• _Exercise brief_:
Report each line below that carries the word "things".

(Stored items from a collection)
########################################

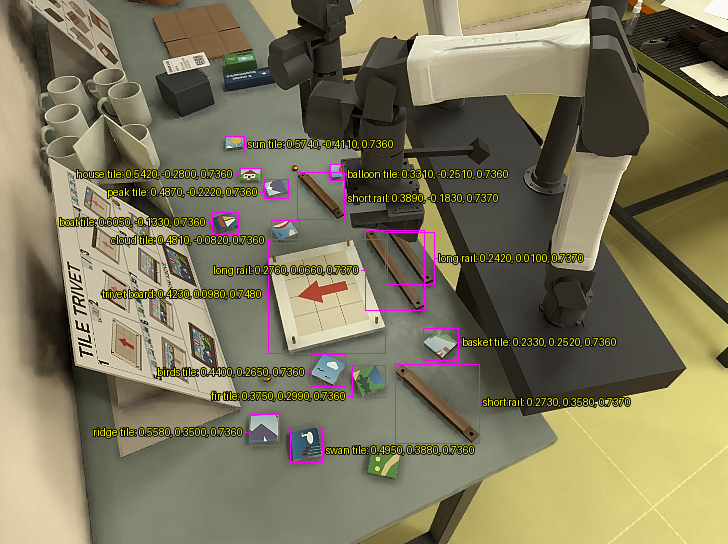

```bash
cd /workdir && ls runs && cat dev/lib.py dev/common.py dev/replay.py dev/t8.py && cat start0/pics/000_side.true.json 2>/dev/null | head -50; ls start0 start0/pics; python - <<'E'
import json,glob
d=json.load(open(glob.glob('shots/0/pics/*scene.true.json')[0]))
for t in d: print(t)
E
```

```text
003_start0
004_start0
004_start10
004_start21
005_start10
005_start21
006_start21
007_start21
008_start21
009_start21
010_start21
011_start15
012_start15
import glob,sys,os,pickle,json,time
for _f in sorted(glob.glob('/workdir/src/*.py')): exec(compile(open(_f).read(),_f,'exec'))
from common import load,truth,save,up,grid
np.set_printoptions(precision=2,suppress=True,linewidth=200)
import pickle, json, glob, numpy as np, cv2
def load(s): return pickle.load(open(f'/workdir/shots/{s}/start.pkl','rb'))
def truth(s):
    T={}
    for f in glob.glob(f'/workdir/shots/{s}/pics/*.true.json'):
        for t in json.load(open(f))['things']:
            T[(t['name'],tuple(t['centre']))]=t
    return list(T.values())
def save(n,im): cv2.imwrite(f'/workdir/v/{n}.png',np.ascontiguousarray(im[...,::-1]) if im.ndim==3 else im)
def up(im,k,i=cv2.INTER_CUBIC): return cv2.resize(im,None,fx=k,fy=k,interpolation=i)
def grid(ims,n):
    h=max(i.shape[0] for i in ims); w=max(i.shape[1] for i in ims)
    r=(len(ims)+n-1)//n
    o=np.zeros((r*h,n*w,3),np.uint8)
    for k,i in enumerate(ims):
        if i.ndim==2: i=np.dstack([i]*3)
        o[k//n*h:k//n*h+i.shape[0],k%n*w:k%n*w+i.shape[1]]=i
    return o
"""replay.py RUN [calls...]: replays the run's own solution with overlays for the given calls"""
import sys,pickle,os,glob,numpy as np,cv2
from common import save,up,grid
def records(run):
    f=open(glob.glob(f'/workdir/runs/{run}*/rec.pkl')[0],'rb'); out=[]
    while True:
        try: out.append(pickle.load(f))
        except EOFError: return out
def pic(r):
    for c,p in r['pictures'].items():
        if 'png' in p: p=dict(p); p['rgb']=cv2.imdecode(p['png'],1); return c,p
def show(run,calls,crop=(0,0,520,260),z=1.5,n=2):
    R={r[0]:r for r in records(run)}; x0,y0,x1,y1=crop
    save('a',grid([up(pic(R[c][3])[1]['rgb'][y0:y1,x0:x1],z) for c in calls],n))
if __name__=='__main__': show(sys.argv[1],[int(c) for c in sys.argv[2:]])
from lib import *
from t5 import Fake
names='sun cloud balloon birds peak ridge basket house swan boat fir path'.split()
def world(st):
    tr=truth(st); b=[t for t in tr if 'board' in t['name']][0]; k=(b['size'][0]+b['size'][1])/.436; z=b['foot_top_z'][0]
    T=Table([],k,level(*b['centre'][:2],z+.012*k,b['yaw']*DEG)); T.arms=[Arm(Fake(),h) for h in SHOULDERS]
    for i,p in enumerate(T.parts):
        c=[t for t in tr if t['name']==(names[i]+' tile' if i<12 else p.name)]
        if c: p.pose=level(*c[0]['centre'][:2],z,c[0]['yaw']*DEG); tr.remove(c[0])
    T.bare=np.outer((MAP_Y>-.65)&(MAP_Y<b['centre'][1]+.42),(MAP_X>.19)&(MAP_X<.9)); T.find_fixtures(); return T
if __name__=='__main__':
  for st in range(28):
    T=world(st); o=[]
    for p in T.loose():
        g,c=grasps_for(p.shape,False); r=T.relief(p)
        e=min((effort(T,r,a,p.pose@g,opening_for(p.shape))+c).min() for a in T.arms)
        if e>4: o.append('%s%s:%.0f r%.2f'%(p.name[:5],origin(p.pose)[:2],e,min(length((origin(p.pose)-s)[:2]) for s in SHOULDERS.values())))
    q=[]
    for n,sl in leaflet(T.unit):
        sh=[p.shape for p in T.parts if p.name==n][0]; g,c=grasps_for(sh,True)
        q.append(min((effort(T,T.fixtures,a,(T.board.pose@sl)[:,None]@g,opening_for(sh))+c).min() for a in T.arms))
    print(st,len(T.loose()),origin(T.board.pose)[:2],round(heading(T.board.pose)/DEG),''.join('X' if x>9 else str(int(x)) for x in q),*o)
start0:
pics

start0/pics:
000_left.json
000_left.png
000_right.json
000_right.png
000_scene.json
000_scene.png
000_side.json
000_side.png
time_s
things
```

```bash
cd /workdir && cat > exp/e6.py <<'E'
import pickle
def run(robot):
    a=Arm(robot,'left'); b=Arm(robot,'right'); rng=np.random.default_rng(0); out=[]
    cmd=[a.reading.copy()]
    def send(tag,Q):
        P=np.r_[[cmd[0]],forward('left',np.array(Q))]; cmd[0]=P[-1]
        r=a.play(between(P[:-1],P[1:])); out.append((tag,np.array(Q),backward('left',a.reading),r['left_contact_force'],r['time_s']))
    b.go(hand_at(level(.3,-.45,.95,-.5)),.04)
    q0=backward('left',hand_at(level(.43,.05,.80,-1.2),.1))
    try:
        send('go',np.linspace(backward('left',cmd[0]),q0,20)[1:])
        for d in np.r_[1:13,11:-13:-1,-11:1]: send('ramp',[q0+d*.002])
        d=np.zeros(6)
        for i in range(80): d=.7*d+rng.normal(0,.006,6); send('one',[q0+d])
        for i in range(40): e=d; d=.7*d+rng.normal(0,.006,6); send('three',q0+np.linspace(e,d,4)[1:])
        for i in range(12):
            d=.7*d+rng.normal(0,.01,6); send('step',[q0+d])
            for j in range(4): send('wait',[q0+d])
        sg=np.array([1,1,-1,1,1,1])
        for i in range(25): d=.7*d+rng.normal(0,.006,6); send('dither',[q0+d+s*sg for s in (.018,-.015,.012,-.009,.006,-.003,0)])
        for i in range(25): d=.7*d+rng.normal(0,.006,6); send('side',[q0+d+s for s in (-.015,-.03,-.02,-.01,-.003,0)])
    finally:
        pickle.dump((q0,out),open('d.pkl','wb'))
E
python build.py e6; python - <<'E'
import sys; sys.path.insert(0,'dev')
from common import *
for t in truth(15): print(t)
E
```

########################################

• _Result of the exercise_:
        for t in json.load(open(f))['things']:
things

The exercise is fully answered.